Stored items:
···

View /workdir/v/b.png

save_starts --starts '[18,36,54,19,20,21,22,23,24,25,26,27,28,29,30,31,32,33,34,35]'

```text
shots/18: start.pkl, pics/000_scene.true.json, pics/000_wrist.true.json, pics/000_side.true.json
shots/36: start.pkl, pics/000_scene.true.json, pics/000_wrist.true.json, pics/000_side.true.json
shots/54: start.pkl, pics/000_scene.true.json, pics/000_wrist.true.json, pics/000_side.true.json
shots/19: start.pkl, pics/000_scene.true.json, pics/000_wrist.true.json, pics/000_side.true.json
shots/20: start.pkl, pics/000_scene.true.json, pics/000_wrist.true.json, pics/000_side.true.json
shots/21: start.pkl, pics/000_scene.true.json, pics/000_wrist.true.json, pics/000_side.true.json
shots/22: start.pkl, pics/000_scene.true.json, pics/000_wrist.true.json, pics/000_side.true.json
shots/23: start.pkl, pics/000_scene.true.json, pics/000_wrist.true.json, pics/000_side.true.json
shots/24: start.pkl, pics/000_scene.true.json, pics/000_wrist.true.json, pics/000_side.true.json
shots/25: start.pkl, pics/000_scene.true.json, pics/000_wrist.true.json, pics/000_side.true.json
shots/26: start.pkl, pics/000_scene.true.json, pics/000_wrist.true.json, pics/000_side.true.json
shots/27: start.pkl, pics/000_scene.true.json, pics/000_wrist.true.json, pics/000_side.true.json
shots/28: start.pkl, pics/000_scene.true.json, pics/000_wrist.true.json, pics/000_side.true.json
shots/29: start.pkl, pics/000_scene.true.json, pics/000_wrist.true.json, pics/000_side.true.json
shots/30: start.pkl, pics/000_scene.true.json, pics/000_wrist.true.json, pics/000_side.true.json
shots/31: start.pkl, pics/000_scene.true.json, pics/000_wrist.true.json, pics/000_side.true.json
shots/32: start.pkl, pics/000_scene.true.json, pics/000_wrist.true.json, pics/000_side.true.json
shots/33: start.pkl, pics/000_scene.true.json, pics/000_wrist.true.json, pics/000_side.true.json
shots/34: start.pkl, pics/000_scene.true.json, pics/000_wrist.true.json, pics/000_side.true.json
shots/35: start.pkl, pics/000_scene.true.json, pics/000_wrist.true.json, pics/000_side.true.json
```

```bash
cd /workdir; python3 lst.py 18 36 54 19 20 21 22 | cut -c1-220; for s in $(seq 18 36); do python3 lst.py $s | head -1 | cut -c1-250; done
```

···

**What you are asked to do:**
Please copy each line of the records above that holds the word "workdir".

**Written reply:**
View /workdir/v/b.png
cd /workdir; python3 lst.py 18 36 54 19 20 21 22 | cut -c1-220; for s in $(seq 18 36); do python3 lst.py $s | head -1 | cut -c1-250; done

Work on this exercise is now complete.